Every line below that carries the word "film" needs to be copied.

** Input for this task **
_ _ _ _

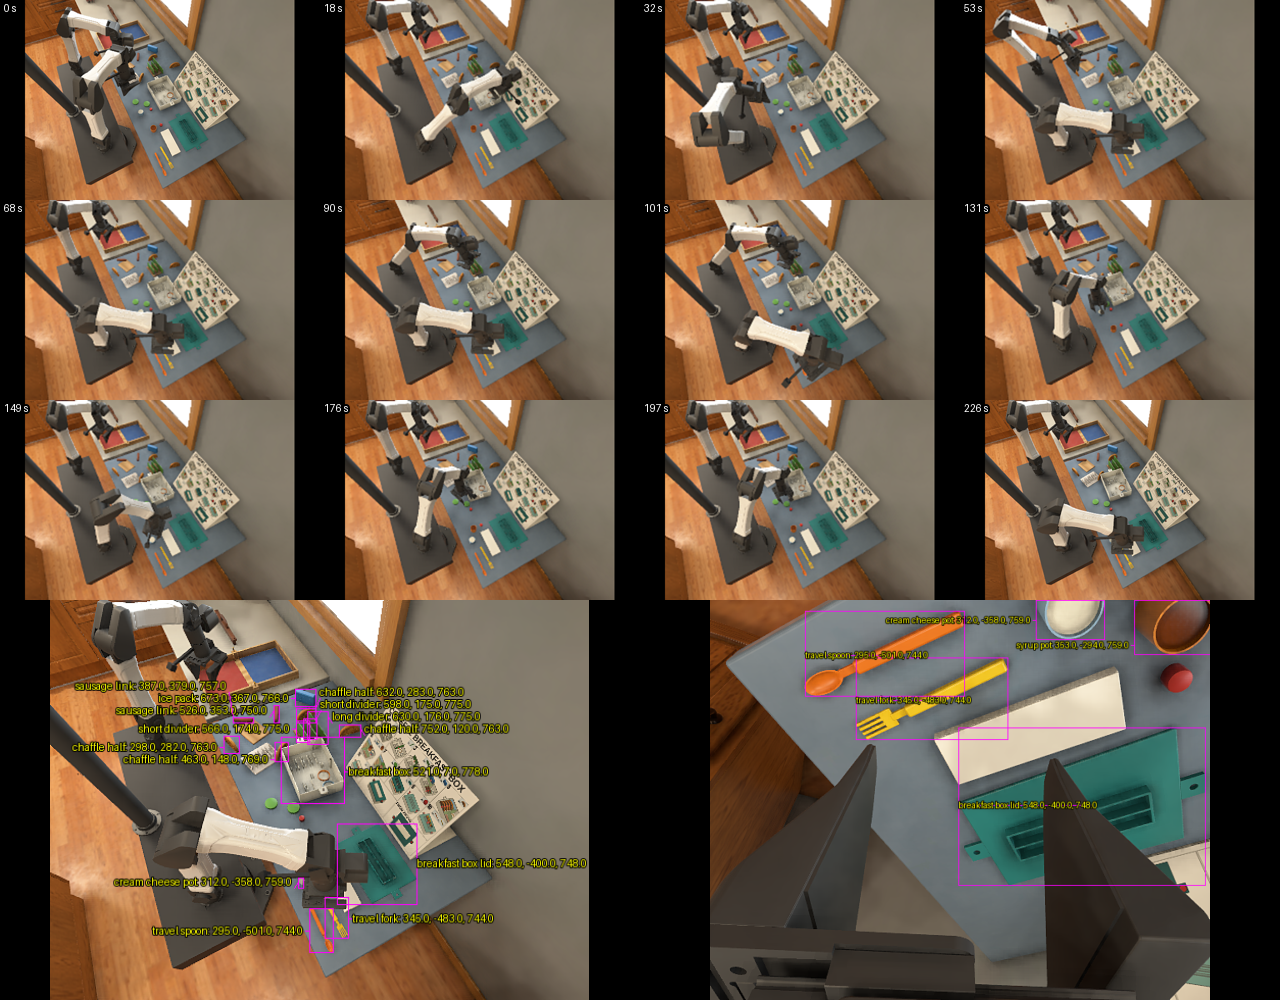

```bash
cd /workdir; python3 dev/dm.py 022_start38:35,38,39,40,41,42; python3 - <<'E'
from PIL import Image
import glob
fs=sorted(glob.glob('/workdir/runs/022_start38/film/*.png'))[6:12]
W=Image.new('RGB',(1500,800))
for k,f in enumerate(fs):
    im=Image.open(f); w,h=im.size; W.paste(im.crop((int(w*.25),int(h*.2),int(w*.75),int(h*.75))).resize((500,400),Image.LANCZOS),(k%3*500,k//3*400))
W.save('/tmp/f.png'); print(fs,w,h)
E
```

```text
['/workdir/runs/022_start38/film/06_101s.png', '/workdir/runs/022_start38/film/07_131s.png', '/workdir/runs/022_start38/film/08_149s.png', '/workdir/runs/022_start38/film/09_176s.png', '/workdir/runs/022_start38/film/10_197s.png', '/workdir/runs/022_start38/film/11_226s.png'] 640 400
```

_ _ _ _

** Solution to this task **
fs=sorted(glob.glob('/workdir/runs/022_start38/film/*.png'))[6:12]
['/workdir/runs/022_start38/film/06_101s.png', '/workdir/runs/022_start38/film/07_131s.png', '/workdir/runs/022_start38/film/08_149s.png', '/workdir/runs/022_start38/film/09_176s.png', '/workdir/runs/022_start38/film/10_197s.png', '/workdir/runs/022_start38/film/11_226s.png'] 640 400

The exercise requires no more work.